Monday, April 11, 2011

Homestead and Smithies - and Blacksmiths who don't have it, quite.

The weather here is rainy-on-and-off.  It's not raining, and then suddenly it is - sideways.  Yesterday the rain bursts were explosive- the world would be sun and smiles, then suddenly the sky would be pink or purple or, once, yellow-orange, and it would rain.  And then it wouldn't.
            Yesterday afternoon between squalls we went and paid our first visit to the Mt Laura Homestead Museum, because Mr Tabubil had remembered that on Sunday they were going to run their farm engines all afternoon.  
            The Homestead is Whyalla's local living history museum.  At the beginning of the 20th century, when our town was the brand new settlement of Hummock Hill -an optimistic collection of tents and cottages down on the beach, Mt Laura was the pastoral homestead for a sheep farm, six miles out of town.  By the sixties the town had crept up and past it, and the house was turned over to the national trust.  These days Mt Laura sort-of-museum,  a dusty and indifferently-run collection of barns and farmhouses full of  faintly aimless old-time-y things. 

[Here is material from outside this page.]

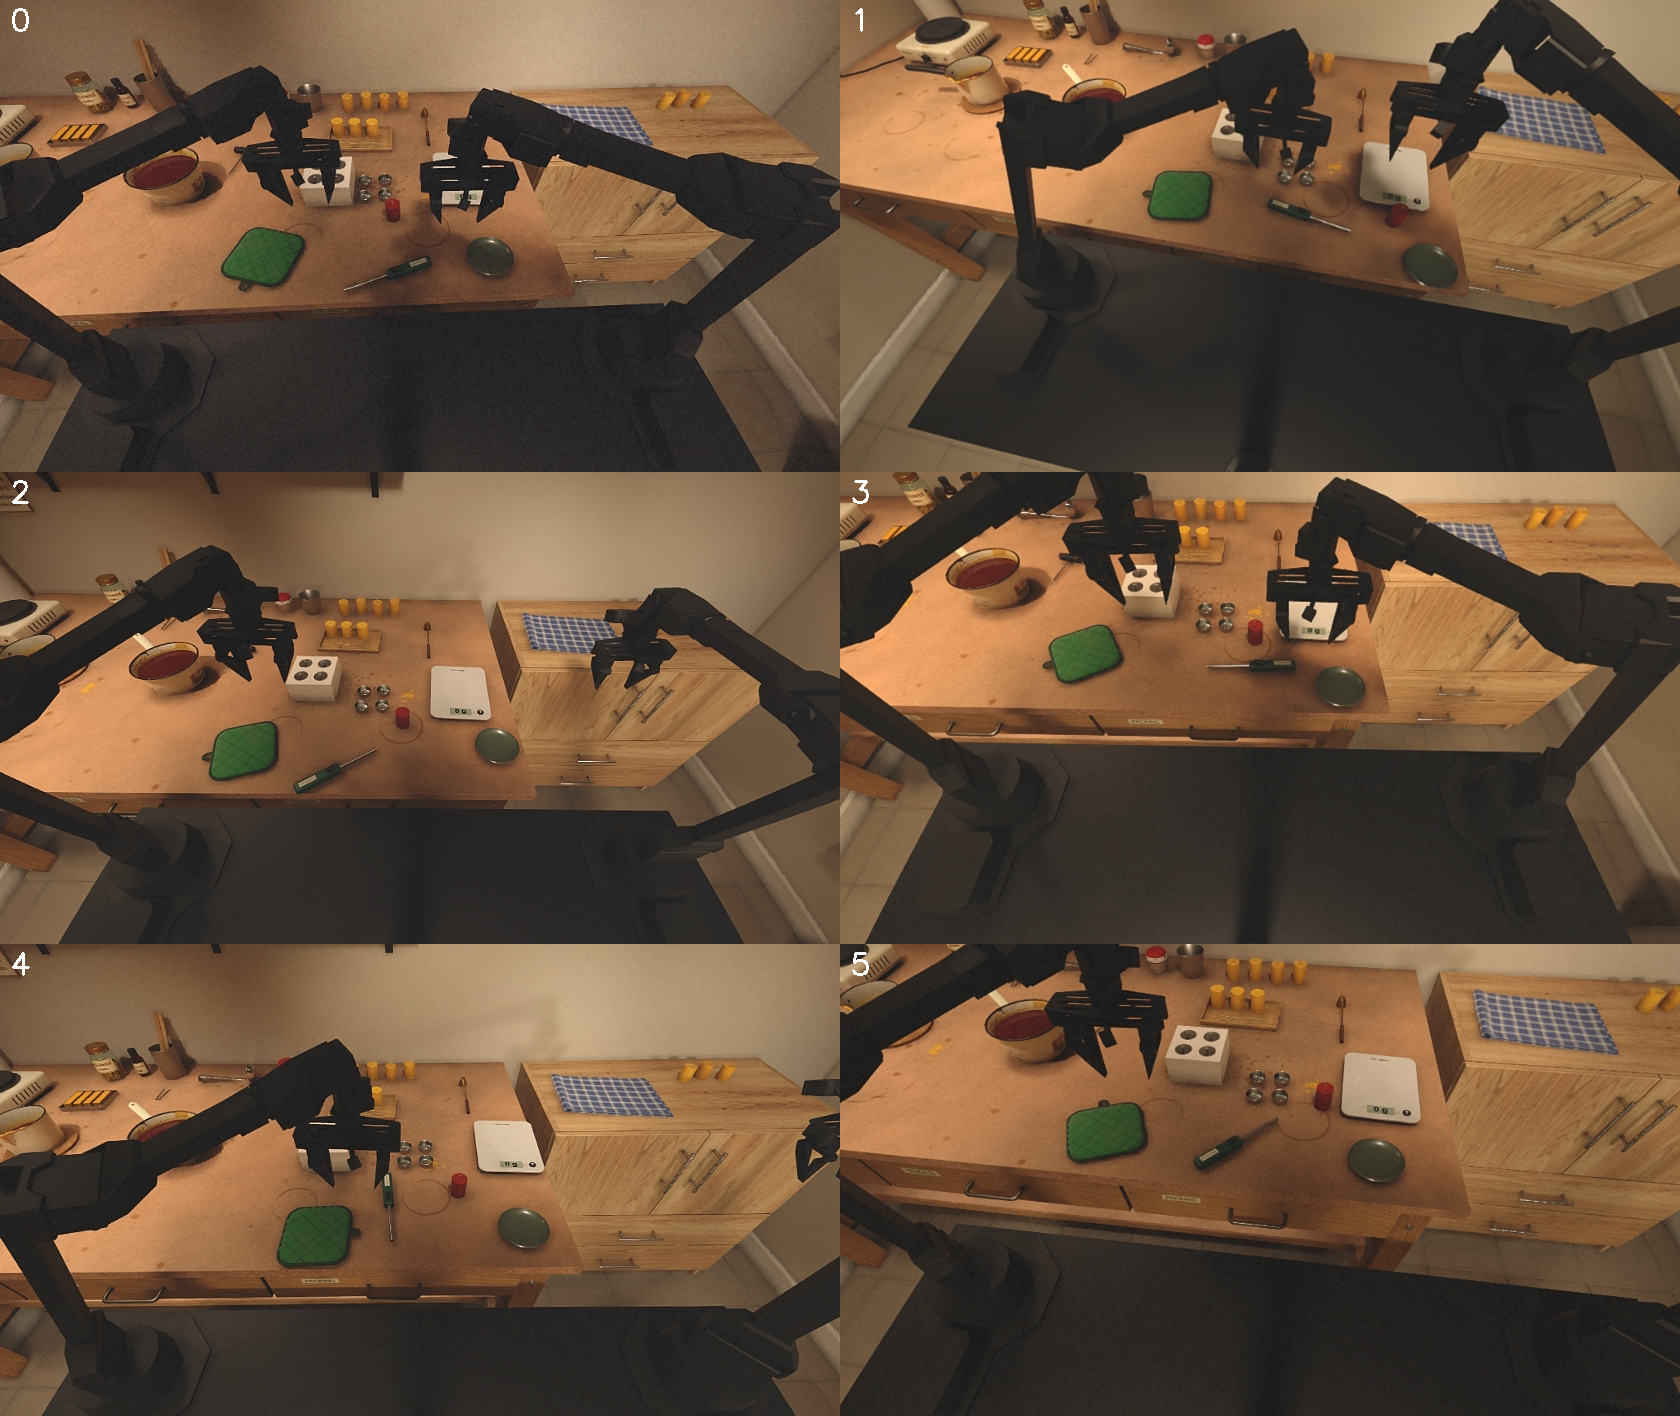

            There's an engine barn, a relocated 1920s cottage done up 1920s style (and full of dust, cobwebs and pictures knocked off kilter that the original housewife would never have tolerated back in the day), a harness barn full of rotting carriages and decayed halters, a telecommunications museum that held a section of the original overland telegraph line (that was impressive), a smithy, and the original homestead, now the principal stuff-repository of the place.  One room is full of photographs, another has been turned into a ye-olde school room, another into a hybrid 1930s dental office cum 1970s hair salon (the juxtaposition of a pedal-powered dental drill and a wall of Vidal Sassoon posters was mind-bending in the best possible way - LSD meets happy gas!) cum general store with a row of antique bubble gum machines. 
            The engines in the mechanical shed were burping out an unbelievable mixture of dark brown fumes; the oil they were running on was too foul to sustain even Mr Tabubil's level of interest, so between rain squalls we ran to the homestead and soaked up the history. 
            The room full of photographs was tremendous fun - endless rows of Edwardian Hats and Sunday school classes in white muslin dresses!  It was terribly entertaining imagining how they'd kept them that way in the red desert before modern laundry systems.  Below the photographs were shelves of scrapbooks (lamentably, badly water damaged) and a bank of glass cases below the shelves was  full of family portrait groups and much more exciting-looking albums, bound in leather, and latched with complicated brass locks.  Unfortunately the cases were full of drifting red dust, which rather obscured the pictures.
            While we were in there, an elderly lady moved slowly through the room dusting at thing with an ancient feather duster - a sort of desultory poke poke poke - which explained the general state of the place.  The place is entirely volunteer-run on what seems to be a bit of an ad-hoc basis.  If they had a real curator - even for a week or two on loan, the place could be quite fabulous - they certainly have the stuff to make it so, but as it is they do the minimum, I would say.  Most local people are a bit ashamed, but nobody offers to help out - and so it goes.
            We left the museum via the blacksmiths forge, and the blacksmiths forge was fun.   There is a large wire safety screen mounted across the open frontage to stop the populace getting in the way of flying bits of red-hot metal, and clinging to the outside of the screen was a ten year old boy on a bicycle.  His mouth was open and his eyes were fixed and intent and inside the screen, a grizzled  old bloke in a leather apron was showing him how to make a horseshoe.
            On the far side of the forge an apprentice blacksmith was trying to make a hammer head - we think.  There was much puffing and blowing and banging and what we think was meant to be a hammer head was rather bent into a red-hot boomerang.  The man took up a wedge and attempted to bang a hole through the middle of the neck of the alleged hammerhead, and managed to get the wedge thoroughly stuck halfway though.  He banged and banged and swore and banged and the red-hot hammerhead-and-wedge shot out of the grip of his pliers and hit the floor.  He ran after it and picked it up and jammed it into a vise mounted on a table and began to bang again, and the hammerhead-and-wedge shot up and sideways and landed on a leather apron.   Which caused much hopping and a blistering round of "Aargh!  Off Off Off!" while the leather started to smoke.  The man snatched it up with his pliers and placed it grimly onto the anvil - the wedge still firmly married to the hammerhead. We hid our grins and melted diplomatically away.  It can't be easy learning blacksmithing with an audience!